British folk musician (1811–1853)

James Hill (c.1811 – 1853) was a British fiddler-composer and publican. Born in Dundee, his family moved to Newcastle upon Tyne and he lived there or Gateshead for the remainder of his short life. He is famous as the composer of many fine common-time hornpipes for fiddle, including The High Level Bridge, The Beeswing, The Hawk and The Omnibus. He was sufficiently well known that many other tunes by others, such as Blaydon Flats, were also mistakenly attributed to him.

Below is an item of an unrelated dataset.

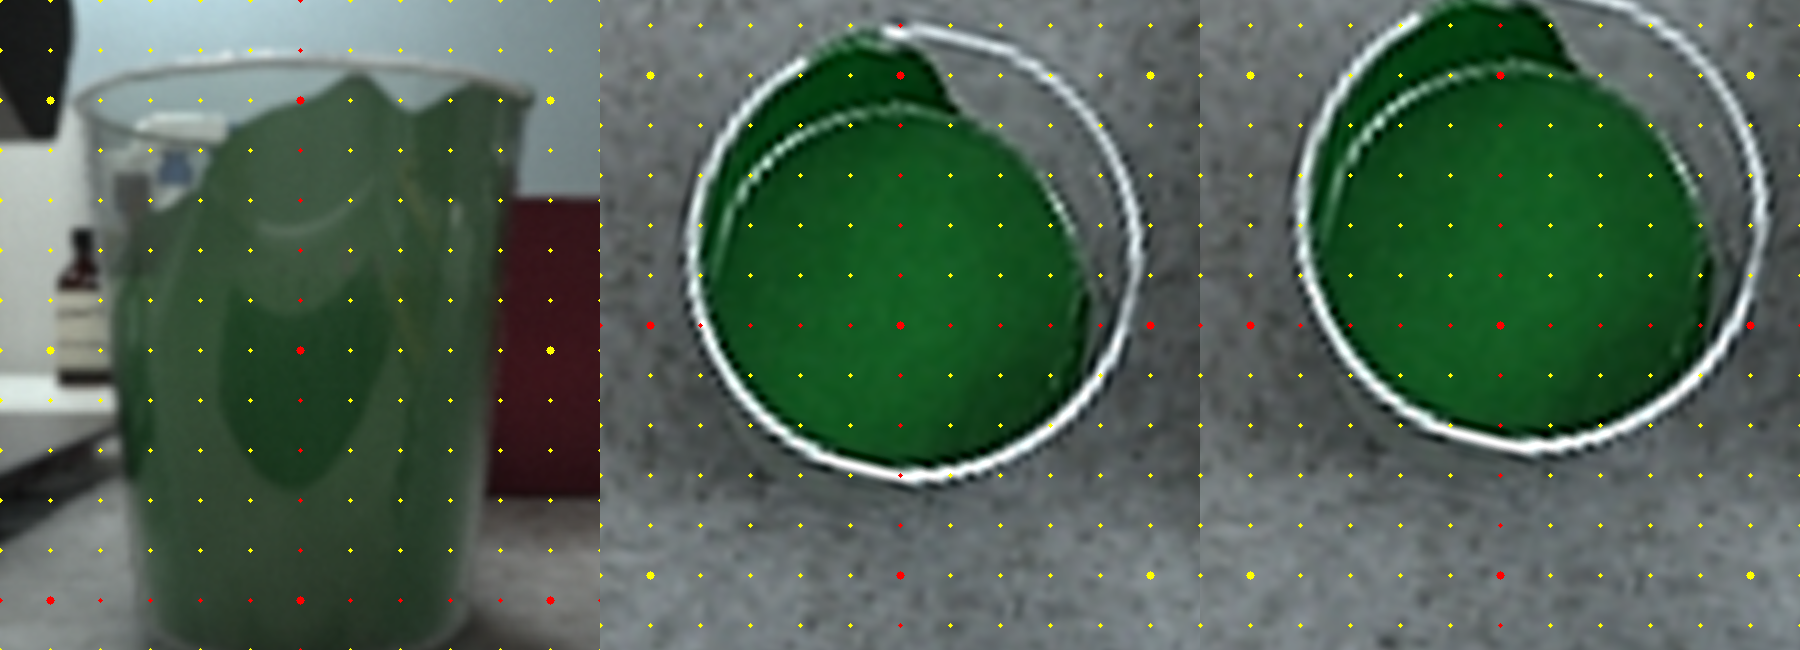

He was of much more than local importance. The Newcastle style of hornpipe, of which he was the best-known exponent, became the model for many later-19th-century examples. Many of his tunes, particularly The High Level Bridge and The Beeswing became well-known wherever hornpipes were played – both of these were published in Ryan's Mammoth Collection, which was first published in Boston in 1884.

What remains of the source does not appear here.